La aparición de importantes focos en la comarca aconseja tratar los árboles tras la poda
Los manzanos y los perales del Bierzo deben ser tratados para evitar nuevos focos de infección. GAZTELU
A.R.L. Ponferrada
El Servicio Territorial de Agricultura y Ganadería de la Junta en León ha publicado en su boletín fitosanitario de febrero la necesidad de aplicar tratamientos preventivos para evitar que en la próxima campaña las fincas de frutales del Bierzo se vean afectadas por la enfermedad del fuego bacteriano. Se trata de una grave afección que en años anteriores ha mermado la producción en algunas fincas afectadas en la comarca y ha obligado a arrancar cientos de árboles para intentar cortar su expansión, ya que afecta a uno de los principales motores económicos bercianos, como es la fruticultura.

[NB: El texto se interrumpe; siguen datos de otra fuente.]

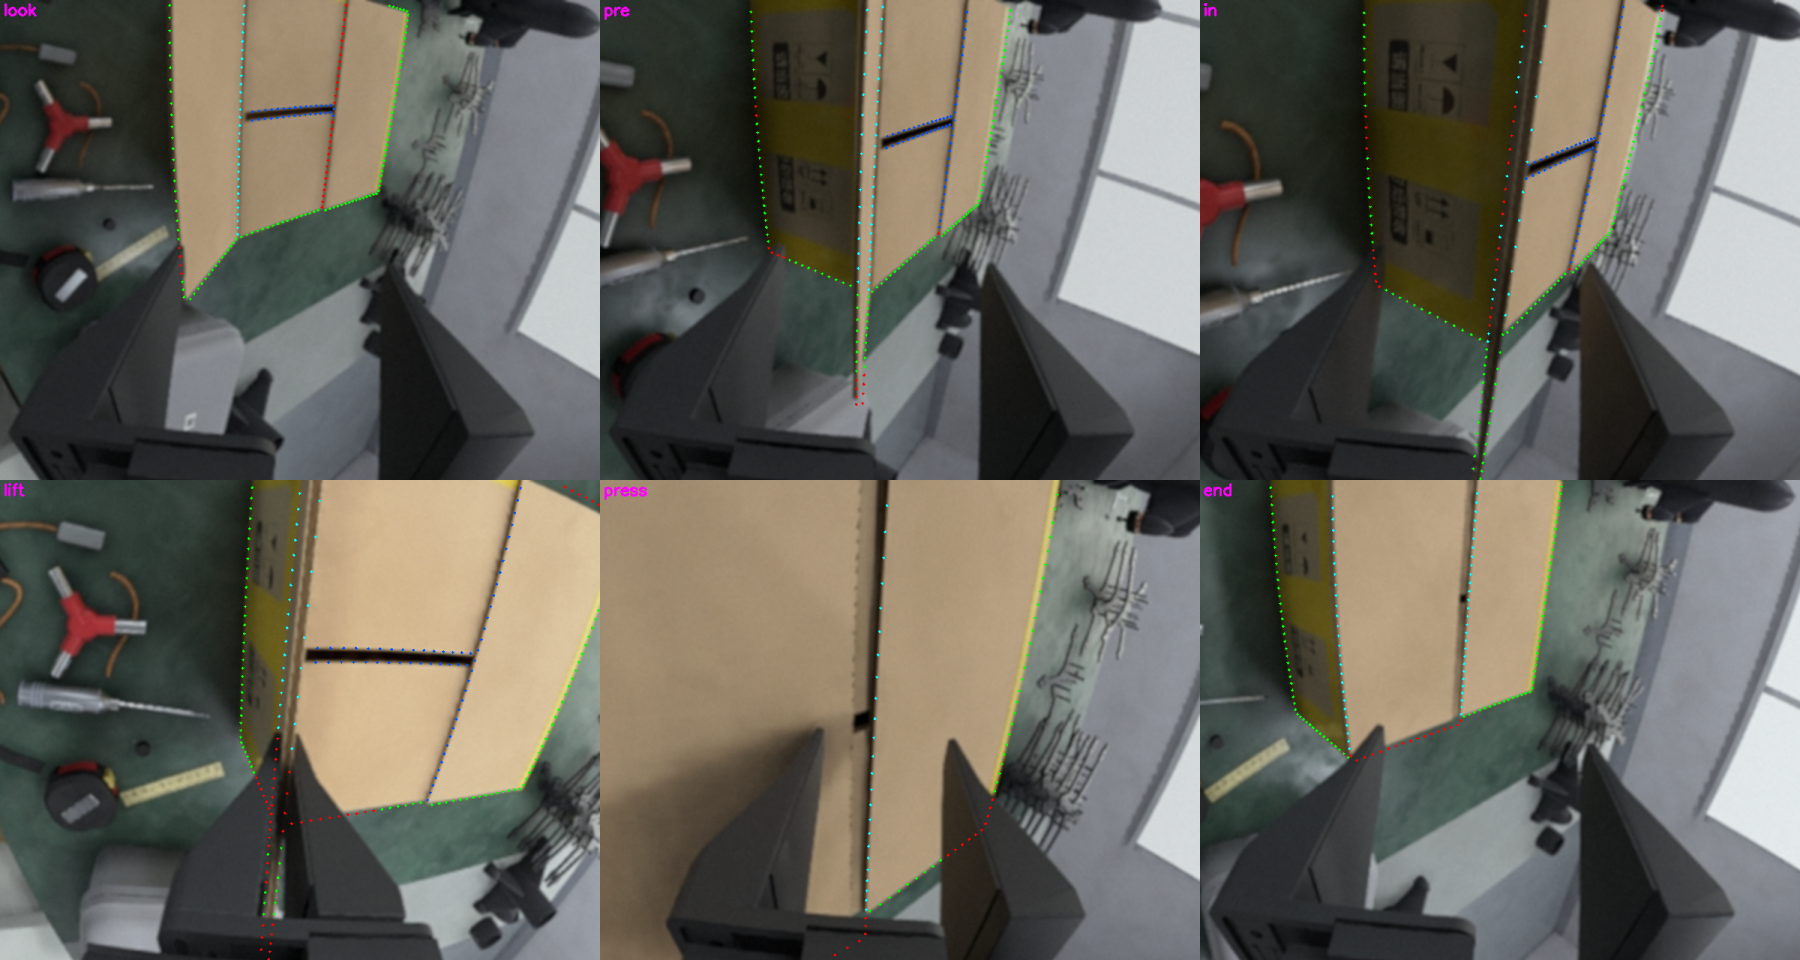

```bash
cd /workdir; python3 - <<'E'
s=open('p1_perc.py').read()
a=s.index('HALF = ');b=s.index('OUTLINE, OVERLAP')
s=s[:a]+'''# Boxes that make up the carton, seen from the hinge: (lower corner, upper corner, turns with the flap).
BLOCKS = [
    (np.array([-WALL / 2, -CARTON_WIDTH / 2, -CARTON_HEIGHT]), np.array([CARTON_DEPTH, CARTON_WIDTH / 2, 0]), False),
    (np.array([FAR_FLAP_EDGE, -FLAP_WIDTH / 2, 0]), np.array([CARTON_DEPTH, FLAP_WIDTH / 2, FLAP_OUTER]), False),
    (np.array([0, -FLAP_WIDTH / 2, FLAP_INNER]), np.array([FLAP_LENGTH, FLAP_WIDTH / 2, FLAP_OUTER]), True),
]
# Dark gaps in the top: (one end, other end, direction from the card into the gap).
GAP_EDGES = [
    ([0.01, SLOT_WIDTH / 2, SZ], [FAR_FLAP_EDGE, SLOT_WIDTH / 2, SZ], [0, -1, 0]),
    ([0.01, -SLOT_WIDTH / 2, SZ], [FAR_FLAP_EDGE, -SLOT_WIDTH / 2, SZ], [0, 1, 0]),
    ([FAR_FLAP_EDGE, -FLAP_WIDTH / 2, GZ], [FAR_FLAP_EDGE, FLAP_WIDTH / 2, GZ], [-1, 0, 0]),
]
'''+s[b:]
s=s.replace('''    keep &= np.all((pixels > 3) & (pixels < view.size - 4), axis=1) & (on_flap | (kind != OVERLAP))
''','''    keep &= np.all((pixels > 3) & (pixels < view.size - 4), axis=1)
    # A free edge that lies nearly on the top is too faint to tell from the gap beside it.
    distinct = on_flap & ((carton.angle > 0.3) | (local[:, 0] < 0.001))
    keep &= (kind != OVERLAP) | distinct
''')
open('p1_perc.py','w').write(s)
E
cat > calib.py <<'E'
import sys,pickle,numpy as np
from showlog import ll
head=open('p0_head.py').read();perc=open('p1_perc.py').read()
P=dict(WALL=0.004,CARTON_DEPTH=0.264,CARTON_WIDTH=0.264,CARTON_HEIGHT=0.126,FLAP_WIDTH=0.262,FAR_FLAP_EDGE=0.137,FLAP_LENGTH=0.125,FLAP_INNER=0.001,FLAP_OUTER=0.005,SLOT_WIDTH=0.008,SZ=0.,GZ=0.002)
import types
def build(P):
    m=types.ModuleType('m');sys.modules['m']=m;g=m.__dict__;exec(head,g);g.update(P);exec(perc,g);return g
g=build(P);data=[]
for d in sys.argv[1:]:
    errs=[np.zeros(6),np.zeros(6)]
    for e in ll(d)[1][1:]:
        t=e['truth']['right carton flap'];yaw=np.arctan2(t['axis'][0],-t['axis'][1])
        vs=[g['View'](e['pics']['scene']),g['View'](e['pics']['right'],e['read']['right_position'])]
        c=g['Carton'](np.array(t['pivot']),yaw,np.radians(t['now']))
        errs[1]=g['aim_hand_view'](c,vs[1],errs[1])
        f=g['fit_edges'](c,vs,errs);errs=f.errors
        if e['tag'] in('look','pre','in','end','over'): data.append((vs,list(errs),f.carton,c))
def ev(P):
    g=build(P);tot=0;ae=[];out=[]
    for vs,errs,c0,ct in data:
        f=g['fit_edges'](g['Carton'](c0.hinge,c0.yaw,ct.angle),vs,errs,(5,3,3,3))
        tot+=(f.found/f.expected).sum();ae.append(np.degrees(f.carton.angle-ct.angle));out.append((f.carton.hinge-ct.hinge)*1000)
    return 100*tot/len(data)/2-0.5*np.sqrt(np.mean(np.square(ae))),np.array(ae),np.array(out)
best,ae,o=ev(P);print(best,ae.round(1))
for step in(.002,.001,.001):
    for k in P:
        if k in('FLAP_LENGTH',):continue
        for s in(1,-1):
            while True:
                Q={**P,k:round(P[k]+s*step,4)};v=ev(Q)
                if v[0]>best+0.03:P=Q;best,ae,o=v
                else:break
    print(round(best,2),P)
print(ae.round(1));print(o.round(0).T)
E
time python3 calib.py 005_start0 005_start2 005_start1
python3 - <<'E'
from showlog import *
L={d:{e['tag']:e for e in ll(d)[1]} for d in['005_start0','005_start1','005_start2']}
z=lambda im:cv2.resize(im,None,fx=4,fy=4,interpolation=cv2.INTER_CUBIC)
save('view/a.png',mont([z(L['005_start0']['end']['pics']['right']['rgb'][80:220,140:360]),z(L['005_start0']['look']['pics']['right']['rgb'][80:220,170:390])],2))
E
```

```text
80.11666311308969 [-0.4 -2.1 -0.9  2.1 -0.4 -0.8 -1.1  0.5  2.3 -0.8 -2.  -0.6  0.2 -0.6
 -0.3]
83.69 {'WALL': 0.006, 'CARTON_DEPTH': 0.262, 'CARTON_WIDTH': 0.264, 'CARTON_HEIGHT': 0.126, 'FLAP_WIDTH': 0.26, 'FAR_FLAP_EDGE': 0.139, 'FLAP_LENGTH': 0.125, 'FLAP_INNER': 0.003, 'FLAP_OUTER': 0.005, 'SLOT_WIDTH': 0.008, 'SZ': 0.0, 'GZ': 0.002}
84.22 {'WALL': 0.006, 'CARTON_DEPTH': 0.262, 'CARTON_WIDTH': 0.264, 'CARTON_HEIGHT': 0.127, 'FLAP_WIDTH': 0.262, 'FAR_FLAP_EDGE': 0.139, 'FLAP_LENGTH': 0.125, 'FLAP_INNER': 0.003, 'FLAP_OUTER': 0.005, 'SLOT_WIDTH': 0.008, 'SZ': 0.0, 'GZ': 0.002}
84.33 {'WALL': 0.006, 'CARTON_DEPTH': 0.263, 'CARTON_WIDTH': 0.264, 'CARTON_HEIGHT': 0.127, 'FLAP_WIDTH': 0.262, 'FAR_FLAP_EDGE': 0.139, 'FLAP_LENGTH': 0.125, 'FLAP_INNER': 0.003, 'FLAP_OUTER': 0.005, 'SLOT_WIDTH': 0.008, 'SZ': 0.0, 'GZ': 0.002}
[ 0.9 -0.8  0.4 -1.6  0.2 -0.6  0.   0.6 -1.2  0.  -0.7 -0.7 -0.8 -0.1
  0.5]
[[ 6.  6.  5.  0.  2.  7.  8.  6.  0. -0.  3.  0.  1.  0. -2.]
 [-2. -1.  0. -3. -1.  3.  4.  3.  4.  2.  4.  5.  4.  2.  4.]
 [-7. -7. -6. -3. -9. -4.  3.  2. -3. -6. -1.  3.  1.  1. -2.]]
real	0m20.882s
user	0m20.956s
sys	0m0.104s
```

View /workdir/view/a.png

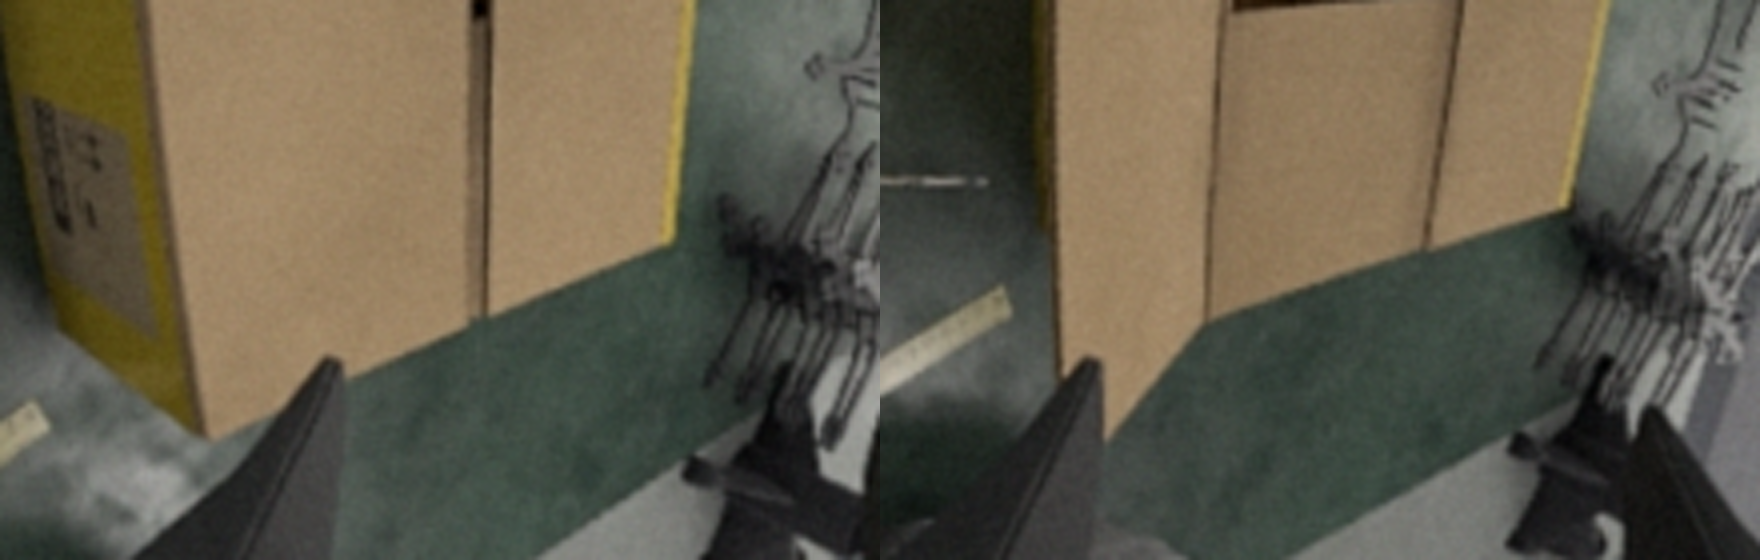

De esta forma, la Junta recomienda aplicar ahora los tratamientos de invierno tras la poda, para lo que realiza una serie de advertencias para su aplicación. Así, aconseja realizar un tratamiento con un compuesto de cobre al que se le puede añadir un aceite de invierno para el control de insectos invernantes. Sin embargo, esta medida preventiva no debe realizarse en días lluviosos ni con temperaturas inferiores a 5 grados centígrados, puesto que perdería su eficacia. Recomienda como compuestos de cobre aquellos que como materia activa contengan hidróxido cúprico, oxicloruro cuprocálcico, oxicloruro de cobre o éste último con sulfato cuprocálcico, así como óxido cuproso, sulfato cuprocálcico, sulfato de cobre o sulfato tribásico de cobre. Además, la Junta advierte de la necesidad de desinfectar con lejía rebajada el 50% y dejar secar al aire los útiles de poda al cambiar de parcela. Asimismo, deberán desinfectarse los útiles de las cuadrillas de poda. El material retirado de estas podas deberá quemarse. En caso de nuevas plantaciones, el Servicio de Agricultura recomienda elegir las variedades poco sensibles o tolerantes, además del uso de plantas con pasaporte fitosanitario.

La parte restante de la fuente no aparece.